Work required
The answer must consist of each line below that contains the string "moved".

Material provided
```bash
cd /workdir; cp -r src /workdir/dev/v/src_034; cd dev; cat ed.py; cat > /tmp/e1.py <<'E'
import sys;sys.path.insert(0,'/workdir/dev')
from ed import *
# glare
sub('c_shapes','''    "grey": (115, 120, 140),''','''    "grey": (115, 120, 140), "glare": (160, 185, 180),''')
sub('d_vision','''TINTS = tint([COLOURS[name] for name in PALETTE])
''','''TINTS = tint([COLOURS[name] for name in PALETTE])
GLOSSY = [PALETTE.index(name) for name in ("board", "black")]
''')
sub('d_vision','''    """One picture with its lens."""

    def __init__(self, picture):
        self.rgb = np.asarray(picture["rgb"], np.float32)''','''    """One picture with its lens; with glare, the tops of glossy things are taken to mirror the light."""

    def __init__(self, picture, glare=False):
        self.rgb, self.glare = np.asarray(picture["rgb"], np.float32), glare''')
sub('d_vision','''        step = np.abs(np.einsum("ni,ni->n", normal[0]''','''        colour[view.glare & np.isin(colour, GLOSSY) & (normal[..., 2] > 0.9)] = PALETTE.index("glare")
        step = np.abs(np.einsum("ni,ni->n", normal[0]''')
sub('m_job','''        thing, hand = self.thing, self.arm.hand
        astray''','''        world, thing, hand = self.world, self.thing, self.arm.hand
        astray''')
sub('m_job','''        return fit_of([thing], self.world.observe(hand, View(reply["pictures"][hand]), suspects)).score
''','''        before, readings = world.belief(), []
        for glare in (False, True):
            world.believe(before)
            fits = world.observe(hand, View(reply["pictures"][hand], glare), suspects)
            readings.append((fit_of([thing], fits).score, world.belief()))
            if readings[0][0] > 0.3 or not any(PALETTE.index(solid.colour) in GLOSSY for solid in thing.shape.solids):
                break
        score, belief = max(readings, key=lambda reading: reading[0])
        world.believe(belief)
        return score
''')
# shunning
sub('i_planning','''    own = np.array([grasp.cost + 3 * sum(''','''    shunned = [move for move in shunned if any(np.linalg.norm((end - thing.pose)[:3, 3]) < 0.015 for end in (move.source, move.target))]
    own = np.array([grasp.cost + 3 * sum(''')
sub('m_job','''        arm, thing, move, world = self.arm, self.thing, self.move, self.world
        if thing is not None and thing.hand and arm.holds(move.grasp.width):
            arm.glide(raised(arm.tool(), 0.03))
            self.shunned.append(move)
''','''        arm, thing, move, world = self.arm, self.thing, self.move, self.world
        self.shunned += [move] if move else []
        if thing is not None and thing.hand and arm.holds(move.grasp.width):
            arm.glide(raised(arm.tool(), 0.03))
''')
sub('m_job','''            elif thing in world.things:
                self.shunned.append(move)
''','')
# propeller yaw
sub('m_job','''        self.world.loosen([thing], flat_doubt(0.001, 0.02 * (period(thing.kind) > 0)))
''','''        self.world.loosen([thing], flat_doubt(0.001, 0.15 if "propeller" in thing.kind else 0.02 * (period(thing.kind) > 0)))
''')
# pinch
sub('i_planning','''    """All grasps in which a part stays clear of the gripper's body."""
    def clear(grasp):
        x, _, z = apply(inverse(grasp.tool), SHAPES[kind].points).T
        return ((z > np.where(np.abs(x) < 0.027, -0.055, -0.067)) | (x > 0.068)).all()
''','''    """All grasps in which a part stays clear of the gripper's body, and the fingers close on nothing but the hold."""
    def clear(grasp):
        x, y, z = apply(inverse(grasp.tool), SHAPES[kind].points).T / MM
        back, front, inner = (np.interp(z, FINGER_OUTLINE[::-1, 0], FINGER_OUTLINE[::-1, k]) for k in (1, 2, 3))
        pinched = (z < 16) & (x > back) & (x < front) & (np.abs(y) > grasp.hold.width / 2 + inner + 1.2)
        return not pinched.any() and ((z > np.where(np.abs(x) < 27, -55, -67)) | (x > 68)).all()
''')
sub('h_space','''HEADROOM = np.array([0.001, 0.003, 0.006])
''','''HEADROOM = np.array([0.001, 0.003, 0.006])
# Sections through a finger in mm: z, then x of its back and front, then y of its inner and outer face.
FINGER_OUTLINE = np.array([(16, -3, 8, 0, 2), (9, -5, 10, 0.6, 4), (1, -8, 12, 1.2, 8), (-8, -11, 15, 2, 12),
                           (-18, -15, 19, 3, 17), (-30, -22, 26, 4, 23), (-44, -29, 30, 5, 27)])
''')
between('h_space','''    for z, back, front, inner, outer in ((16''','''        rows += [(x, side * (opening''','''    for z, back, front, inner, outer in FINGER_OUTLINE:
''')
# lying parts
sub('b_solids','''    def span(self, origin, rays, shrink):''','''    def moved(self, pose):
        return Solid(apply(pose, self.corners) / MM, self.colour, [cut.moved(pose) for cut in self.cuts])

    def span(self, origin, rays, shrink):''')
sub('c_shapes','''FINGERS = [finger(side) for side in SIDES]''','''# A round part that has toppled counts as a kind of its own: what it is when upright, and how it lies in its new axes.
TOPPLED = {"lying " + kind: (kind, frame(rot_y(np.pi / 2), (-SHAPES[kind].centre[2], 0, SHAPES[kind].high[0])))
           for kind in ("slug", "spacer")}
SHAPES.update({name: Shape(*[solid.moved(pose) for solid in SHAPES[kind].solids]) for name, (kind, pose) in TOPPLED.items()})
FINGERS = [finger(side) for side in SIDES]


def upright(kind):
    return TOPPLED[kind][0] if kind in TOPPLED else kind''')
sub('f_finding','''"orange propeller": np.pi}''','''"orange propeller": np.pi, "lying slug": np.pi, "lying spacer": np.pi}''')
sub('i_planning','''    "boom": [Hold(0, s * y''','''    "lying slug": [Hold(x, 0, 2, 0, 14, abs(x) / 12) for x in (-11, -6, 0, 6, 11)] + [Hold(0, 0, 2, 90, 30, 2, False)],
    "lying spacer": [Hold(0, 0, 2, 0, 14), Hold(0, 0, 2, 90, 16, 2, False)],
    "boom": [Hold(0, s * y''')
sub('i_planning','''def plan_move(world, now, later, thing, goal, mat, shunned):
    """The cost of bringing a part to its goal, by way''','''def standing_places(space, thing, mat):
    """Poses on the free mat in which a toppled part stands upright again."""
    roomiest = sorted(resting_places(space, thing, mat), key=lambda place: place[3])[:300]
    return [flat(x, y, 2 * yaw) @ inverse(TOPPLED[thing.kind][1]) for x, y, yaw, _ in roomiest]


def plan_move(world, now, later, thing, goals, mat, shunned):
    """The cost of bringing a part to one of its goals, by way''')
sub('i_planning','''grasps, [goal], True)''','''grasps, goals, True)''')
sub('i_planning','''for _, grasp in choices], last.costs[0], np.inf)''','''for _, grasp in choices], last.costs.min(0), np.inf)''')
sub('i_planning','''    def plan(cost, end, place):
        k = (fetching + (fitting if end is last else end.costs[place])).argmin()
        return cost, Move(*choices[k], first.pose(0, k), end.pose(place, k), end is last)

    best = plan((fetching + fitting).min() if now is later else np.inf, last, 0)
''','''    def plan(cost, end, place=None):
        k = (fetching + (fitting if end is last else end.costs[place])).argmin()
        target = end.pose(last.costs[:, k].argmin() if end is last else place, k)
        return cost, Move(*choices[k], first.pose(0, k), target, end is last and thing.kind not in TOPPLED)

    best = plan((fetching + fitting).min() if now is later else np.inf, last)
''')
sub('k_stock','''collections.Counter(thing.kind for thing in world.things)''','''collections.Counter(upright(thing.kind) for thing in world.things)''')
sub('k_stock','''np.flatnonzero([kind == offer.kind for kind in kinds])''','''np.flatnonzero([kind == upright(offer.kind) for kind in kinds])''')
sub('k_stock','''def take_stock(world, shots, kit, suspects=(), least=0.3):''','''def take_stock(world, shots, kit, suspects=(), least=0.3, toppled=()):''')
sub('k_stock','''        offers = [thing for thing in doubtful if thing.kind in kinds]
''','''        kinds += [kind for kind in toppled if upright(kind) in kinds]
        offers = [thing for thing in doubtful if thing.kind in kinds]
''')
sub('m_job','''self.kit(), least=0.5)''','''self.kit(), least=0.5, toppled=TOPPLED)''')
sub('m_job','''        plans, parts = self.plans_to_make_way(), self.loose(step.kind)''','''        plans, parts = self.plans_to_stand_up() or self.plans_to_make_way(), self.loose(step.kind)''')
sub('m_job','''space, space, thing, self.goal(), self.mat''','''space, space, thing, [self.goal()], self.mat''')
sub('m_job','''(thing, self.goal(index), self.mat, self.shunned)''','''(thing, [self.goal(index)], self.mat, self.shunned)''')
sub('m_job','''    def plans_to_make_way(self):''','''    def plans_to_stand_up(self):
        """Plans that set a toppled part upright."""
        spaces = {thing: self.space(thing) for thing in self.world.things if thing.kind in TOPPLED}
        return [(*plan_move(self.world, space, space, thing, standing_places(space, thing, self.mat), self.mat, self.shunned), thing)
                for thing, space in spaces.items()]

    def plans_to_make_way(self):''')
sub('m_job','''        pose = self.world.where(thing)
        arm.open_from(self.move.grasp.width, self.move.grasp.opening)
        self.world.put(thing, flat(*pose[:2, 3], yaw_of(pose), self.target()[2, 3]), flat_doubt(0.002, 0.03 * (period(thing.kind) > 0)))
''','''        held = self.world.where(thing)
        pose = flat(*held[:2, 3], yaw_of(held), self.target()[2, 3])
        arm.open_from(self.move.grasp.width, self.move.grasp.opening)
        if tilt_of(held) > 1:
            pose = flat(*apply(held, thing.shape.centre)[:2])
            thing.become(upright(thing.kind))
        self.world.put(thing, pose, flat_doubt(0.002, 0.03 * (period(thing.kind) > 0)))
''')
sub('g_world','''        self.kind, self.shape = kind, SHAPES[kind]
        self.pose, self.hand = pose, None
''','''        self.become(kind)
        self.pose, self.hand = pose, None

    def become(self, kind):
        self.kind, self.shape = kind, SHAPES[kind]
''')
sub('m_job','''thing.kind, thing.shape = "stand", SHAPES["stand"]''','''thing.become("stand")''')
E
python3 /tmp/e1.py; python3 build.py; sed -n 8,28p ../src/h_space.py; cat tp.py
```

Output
sub('b_solids','''    def span(self, origin, rays, shrink):''','''    def moved(self, pose):
        return Solid(apply(pose, self.corners) / MM, self.colour, [cut.moved(pose) for cut in self.cuts])
SHAPES.update({name: Shape(*[solid.moved(pose) for solid in SHAPES[kind].solids]) for name, (kind, pose) in TOPPLED.items()})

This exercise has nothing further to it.